7. Multiple disasters hitting from all angles: The Dodet enslaved Afrikan burial ground on the Caribbean island of Sint Eustatius
Author(s): marjolijn kok (Bureau Archeologie en Toekomst)
In this paper I want to explore how natural, cultural and social disasters can come together and further unnecessary trauma and how to limit the damage. Sint Eustatius is a small Caribbean island of 21 km2 which is part of the Netherlands. Due to storms parts of the coast are in danger of erosion; this has led to the exposure of ancestral bones of enslaved Afrikans at the Godet site. The local archaeological company SECAR undertook a small rescue excavation. The site was later hit by hurricane Irma and Maria and again a rescue excavation took place, now with the University of Texas. The ancestral bones belong to a burial ground of Afrikan enslaved people who were either living on plantations or came from the nearby prison. Slavery can be viewed as a cultural disaster where people were dehumanized even after death as many burial grounds have no formal status or demarcation.

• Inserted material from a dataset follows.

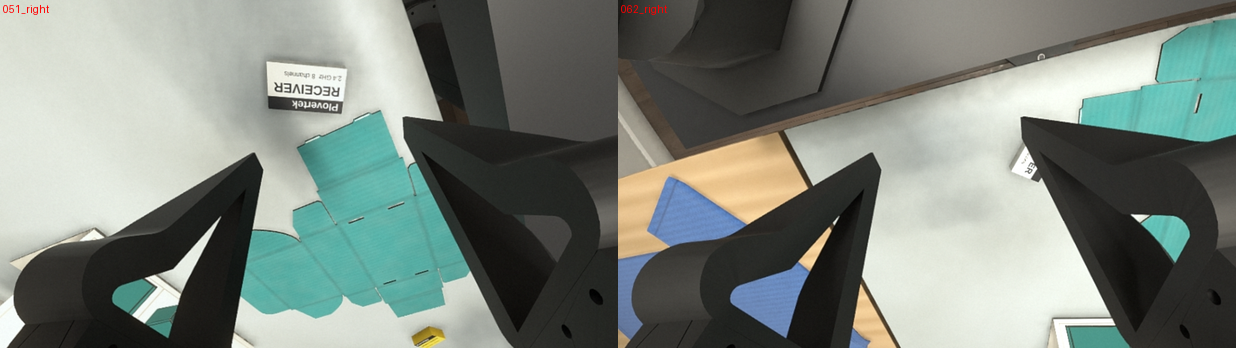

Their cultural heritage was deliberately destroyed by multiple prohibitions as for example the prohibition against speaking their own language. The rescue excavations are never done in ideal circumstances but they can be used for restorative purposes. However the lack of engagement with the local community added a social disaster where people feel their ancestors are disrespected. Here I want to propose how we can set up conceptual frameworks that turn archaeology into a practice which is more concerned with social justice. Drawing from postcolonial studies and collaborative archaeology we can put the damages done by capitalism in a perspective where we envision new futures. Instead of repeating old colonial patterns deeply ingrained in archaeology we can play a role in building new more robust heritage landscapes. When we are prepared we can deal with unruly heritage landscapes even in times of natural disaster and avoid new social disasters.